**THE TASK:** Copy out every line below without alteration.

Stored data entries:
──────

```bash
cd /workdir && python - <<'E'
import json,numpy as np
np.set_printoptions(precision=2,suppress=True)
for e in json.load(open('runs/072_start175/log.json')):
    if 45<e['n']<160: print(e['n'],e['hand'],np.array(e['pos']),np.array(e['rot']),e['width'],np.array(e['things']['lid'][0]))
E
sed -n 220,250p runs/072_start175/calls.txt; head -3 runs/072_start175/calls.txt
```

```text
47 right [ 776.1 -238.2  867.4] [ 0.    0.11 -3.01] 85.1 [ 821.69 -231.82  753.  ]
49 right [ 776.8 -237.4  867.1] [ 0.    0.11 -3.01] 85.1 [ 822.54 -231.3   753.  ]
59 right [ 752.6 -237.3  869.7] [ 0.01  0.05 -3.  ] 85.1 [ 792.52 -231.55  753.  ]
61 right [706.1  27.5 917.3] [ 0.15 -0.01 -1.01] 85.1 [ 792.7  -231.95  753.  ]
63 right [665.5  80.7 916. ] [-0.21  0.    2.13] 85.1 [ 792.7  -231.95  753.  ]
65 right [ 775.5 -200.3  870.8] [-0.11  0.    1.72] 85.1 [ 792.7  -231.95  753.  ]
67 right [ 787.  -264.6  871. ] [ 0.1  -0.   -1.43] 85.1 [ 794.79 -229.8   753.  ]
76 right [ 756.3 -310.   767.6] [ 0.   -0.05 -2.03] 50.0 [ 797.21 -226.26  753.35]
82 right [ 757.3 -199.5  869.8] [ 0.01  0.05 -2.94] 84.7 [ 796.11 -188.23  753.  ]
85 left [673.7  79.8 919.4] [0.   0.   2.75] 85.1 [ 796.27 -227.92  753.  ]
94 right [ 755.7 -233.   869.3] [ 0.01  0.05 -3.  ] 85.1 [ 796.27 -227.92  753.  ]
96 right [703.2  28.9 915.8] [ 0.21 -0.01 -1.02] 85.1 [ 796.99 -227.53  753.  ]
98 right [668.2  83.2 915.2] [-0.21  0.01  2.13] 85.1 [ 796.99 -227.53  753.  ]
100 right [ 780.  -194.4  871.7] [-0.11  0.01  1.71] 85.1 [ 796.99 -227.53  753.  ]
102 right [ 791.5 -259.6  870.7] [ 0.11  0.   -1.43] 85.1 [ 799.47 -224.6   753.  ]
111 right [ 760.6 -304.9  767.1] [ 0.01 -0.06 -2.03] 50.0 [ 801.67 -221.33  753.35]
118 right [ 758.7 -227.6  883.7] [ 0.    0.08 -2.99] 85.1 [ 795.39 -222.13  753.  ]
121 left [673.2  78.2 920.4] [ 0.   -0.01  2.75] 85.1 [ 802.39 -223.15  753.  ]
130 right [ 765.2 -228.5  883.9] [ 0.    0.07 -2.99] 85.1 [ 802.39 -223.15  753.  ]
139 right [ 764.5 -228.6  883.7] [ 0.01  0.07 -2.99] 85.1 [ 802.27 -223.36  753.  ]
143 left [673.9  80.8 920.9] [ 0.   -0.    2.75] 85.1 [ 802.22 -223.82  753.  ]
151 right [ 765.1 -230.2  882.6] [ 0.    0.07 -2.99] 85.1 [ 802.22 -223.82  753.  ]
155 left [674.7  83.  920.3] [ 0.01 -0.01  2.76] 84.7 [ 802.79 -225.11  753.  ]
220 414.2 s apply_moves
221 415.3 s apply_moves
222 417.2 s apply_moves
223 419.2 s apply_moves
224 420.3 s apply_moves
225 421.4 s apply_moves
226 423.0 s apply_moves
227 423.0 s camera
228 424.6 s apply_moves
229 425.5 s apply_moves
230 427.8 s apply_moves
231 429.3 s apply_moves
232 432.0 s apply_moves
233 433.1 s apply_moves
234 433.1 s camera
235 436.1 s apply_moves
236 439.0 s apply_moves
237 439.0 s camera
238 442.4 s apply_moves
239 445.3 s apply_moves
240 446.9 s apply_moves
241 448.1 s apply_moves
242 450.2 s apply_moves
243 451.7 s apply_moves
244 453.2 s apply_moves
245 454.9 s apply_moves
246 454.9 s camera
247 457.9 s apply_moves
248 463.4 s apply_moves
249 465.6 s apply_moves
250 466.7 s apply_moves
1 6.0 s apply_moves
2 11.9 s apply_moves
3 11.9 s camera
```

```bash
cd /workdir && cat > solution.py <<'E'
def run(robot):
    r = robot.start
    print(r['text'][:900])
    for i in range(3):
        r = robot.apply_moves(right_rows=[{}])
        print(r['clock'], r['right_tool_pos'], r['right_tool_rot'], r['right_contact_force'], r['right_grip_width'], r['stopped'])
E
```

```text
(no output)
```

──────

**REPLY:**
```bash
cd /workdir && python - <<'E'
import json,numpy as np
np.set_printoptions(precision=2,suppress=True)
for e in json.load(open('runs/072_start175/log.json')):
    if 45<e['n']<160: print(e['n'],e['hand'],np.array(e['pos']),np.array(e['rot']),e['width'],np.array(e['things']['lid'][0]))
E
sed -n 220,250p runs/072_start175/calls.txt; head -3 runs/072_start175/calls.txt
```

```text
47 right [ 776.1 -238.2  867.4] [ 0.    0.11 -3.01] 85.1 [ 821.69 -231.82  753.  ]
49 right [ 776.8 -237.4  867.1] [ 0.    0.11 -3.01] 85.1 [ 822.54 -231.3   753.  ]
59 right [ 752.6 -237.3  869.7] [ 0.01  0.05 -3.  ] 85.1 [ 792.52 -231.55  753.  ]
61 right [706.1  27.5 917.3] [ 0.15 -0.01 -1.01] 85.1 [ 792.7  -231.95  753.  ]
63 right [665.5  80.7 916. ] [-0.21  0.    2.13] 85.1 [ 792.7  -231.95  753.  ]
65 right [ 775.5 -200.3  870.8] [-0.11  0.    1.72] 85.1 [ 792.7  -231.95  753.  ]
67 right [ 787.  -264.6  871. ] [ 0.1  -0.   -1.43] 85.1 [ 794.79 -229.8   753.  ]
76 right [ 756.3 -310.   767.6] [ 0.   -0.05 -2.03] 50.0 [ 797.21 -226.26  753.35]
82 right [ 757.3 -199.5  869.8] [ 0.01  0.05 -2.94] 84.7 [ 796.11 -188.23  753.  ]
85 left [673.7  79.8 919.4] [0.   0.   2.75] 85.1 [ 796.27 -227.92  753.  ]
94 right [ 755.7 -233.   869.3] [ 0.01  0.05 -3.  ] 85.1 [ 796.27 -227.92  753.  ]
96 right [703.2  28.9 915.8] [ 0.21 -0.01 -1.02] 85.1 [ 796.99 -227.53  753.  ]
98 right [668.2  83.2 915.2] [-0.21  0.01  2.13] 85.1 [ 796.99 -227.53  753.  ]
100 right [ 780.  -194.4  871.7] [-0.11  0.01  1.71] 85.1 [ 796.99 -227.53  753.  ]
102 right [ 791.5 -259.6  870.7] [ 0.11  0.   -1.43] 85.1 [ 799.47 -224.6   753.  ]
111 right [ 760.6 -304.9  767.1] [ 0.01 -0.06 -2.03] 50.0 [ 801.67 -221.33  753.35]
118 right [ 758.7 -227.6  883.7] [ 0.    0.08 -2.99] 85.1 [ 795.39 -222.13  753.  ]
121 left [673.2  78.2 920.4] [ 0.   -0.01  2.75] 85.1 [ 802.39 -223.15  753.  ]
130 right [ 765.2 -228.5  883.9] [ 0.    0.07 -2.99] 85.1 [ 802.39 -223.15  753.  ]
139 right [ 764.5 -228.6  883.7] [ 0.01  0.07 -2.99] 85.1 [ 802.27 -223.36  753.  ]
143 left [673.9  80.8 920.9] [ 0.   -0.    2.75] 85.1 [ 802.22 -223.82  753.  ]
151 right [ 765.1 -230.2  882.6] [ 0.    0.07 -2.99] 85.1 [ 802.22 -223.82  753.  ]
155 left [674.7  83.  920.3] [ 0.01 -0.01  2.76] 84.7 [ 802.79 -225.11  753.  ]
220 414.2 s apply_moves
221 415.3 s apply_moves
222 417.2 s apply_moves
223 419.2 s apply_moves
224 420.3 s apply_moves
225 421.4 s apply_moves
226 423.0 s apply_moves
227 423.0 s camera
228 424.6 s apply_moves
229 425.5 s apply_moves
230 427.8 s apply_moves
231 429.3 s apply_moves
232 432.0 s apply_moves
233 433.1 s apply_moves
234 433.1 s camera
235 436.1 s apply_moves
236 439.0 s apply_moves
237 439.0 s camera
238 442.4 s apply_moves
239 445.3 s apply_moves
240 446.9 s apply_moves
241 448.1 s apply_moves
242 450.2 s apply_moves
243 451.7 s apply_moves
244 453.2 s apply_moves
245 454.9 s apply_moves
246 454.9 s camera
247 457.9 s apply_moves
248 463.4 s apply_moves
249 465.6 s apply_moves
250 466.7 s apply_moves
1 6.0 s apply_moves
2 11.9 s apply_moves
3 11.9 s camera
```

```bash
cd /workdir && cat > solution.py <<'E'
def run(robot):
    r = robot.start
    print(r['text'][:900])
    for i in range(3):
        r = robot.apply_moves(right_rows=[{}])
        print(r['clock'], r['right_tool_pos'], r['right_tool_rot'], r['right_contact_force'], r['right_grip_width'], r['stopped'])
E
```

```text
(no output)
```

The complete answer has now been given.